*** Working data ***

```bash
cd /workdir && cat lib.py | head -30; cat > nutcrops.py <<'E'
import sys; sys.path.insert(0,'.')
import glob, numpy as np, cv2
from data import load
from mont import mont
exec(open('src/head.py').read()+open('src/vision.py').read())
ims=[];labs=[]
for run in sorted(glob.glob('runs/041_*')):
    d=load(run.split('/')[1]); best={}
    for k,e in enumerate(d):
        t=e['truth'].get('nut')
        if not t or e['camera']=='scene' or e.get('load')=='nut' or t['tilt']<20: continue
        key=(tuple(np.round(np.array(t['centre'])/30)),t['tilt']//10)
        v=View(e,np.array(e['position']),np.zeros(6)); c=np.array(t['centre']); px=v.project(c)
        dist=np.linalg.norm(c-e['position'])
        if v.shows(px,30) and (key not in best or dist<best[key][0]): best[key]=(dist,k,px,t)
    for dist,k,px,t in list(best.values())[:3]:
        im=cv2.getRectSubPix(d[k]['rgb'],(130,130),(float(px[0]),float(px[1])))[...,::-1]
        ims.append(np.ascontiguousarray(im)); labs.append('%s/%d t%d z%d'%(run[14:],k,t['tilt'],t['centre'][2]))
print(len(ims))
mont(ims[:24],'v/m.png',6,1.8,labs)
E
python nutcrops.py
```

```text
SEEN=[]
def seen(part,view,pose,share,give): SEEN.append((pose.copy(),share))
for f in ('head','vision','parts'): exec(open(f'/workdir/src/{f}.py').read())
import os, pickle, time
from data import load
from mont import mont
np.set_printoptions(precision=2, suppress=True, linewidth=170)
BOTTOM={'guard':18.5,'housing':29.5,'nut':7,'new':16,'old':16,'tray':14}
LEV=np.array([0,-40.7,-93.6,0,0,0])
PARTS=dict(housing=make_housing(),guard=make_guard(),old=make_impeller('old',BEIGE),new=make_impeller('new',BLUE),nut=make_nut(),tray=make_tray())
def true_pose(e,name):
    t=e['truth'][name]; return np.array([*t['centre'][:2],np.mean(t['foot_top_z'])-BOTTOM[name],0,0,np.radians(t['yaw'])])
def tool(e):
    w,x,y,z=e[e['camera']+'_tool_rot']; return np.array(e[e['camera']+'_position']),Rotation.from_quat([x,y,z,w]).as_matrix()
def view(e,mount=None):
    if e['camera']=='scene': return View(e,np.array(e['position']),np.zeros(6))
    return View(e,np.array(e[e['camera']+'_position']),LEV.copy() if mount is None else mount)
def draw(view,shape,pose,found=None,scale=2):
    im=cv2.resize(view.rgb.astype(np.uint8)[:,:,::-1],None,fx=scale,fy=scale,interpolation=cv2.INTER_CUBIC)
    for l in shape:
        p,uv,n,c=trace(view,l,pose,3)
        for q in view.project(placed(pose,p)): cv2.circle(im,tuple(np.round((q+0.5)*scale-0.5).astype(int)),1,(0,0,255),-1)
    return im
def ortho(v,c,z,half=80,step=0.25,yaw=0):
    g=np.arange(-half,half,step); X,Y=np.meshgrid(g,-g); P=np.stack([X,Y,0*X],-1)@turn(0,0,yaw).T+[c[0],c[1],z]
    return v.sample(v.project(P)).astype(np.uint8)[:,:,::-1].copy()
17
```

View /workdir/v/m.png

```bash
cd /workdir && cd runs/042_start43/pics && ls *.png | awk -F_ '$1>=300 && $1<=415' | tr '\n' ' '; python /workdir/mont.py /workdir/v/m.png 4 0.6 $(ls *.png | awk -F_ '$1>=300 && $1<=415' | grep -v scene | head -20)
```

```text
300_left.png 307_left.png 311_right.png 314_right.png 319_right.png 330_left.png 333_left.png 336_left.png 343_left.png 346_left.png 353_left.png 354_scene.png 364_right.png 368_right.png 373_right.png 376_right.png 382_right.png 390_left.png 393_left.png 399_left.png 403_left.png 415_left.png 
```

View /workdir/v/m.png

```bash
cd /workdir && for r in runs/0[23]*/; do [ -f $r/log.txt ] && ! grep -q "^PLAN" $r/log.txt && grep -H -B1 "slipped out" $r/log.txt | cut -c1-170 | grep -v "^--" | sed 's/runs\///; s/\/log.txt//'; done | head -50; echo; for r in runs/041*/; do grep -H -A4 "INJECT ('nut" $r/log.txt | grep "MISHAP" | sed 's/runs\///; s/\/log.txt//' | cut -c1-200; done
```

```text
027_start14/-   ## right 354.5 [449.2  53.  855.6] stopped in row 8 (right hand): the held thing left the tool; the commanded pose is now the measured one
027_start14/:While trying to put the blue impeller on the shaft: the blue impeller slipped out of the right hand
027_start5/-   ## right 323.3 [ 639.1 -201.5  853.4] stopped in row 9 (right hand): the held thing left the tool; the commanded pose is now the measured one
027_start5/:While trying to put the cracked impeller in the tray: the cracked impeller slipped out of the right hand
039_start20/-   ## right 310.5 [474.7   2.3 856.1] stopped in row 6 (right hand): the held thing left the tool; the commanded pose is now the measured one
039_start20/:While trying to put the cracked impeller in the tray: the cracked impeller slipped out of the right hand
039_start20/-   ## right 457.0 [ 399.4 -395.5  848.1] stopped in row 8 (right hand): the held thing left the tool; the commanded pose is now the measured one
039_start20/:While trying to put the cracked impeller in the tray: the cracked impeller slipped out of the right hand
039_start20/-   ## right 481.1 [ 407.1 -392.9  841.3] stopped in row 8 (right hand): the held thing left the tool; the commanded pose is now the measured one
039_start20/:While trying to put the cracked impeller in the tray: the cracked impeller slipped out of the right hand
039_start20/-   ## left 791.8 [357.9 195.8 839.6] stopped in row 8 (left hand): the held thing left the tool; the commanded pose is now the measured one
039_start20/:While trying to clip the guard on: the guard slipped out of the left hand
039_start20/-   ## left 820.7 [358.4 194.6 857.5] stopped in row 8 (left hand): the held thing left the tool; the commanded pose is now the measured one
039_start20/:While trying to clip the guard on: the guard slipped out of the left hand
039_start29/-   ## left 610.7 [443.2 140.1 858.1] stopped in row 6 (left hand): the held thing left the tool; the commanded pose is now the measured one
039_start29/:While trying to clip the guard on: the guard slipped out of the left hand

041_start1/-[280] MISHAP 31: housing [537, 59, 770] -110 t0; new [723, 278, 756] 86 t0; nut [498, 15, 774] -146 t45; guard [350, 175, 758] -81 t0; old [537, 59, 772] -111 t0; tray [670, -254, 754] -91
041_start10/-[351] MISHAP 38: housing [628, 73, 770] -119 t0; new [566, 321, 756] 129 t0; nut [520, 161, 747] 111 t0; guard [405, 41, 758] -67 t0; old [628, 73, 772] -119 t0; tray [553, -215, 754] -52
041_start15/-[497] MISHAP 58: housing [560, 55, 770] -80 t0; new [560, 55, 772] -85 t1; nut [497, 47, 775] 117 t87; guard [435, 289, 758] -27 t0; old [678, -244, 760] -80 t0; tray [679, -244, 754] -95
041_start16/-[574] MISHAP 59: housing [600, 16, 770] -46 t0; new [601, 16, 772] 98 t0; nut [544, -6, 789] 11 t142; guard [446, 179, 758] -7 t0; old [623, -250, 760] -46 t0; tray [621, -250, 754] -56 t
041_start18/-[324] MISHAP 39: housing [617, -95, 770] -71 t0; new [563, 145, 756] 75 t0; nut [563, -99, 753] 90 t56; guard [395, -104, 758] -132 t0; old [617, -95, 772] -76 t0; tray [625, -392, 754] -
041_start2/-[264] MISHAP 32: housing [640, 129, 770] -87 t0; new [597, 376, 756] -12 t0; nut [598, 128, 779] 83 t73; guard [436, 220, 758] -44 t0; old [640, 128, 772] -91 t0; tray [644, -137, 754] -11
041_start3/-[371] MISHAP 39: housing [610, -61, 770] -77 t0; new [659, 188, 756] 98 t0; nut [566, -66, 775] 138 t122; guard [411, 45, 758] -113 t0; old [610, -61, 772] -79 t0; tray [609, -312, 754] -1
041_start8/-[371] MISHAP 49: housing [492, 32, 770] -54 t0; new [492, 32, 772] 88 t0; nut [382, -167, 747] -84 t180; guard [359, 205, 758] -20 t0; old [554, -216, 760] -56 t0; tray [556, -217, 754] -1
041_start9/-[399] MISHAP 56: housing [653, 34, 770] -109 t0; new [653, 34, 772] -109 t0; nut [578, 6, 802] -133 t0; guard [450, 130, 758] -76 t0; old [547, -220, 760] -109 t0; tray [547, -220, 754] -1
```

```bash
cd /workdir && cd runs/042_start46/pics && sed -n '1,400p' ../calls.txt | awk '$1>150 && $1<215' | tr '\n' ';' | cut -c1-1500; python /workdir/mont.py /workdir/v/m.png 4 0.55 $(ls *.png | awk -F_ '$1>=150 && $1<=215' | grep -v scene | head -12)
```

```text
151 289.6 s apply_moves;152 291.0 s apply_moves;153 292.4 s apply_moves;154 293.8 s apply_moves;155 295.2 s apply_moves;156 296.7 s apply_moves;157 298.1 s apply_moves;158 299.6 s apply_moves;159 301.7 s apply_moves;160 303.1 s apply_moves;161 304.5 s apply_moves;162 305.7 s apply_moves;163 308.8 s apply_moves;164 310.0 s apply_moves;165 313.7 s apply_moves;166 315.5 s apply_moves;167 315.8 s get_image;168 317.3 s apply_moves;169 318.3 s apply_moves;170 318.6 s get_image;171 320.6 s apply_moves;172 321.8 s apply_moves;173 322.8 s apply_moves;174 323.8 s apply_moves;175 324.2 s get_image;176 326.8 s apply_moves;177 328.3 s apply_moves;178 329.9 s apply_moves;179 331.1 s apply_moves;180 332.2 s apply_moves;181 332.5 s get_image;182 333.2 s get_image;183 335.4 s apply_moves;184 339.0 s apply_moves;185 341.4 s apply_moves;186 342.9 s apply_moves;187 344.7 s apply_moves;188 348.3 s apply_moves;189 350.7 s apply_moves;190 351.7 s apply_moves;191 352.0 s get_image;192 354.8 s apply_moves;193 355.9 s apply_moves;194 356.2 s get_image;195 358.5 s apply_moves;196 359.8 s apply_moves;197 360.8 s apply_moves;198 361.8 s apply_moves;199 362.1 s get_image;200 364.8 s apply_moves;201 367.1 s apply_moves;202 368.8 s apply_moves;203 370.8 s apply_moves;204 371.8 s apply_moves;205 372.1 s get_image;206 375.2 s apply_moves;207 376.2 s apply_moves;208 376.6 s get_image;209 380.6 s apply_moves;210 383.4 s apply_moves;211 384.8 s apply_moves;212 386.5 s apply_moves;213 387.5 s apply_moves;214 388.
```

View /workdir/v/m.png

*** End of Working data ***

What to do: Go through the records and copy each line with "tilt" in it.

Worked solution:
        if not t or e['camera']=='scene' or e.get('load')=='nut' or t['tilt']<20: continue
        key=(tuple(np.round(np.array(t['centre'])/30)),t['tilt']//10)
        ims.append(np.ascontiguousarray(im)); labs.append('%s/%d t%d z%d'%(run[14:],k,t['tilt'],t['centre'][2]))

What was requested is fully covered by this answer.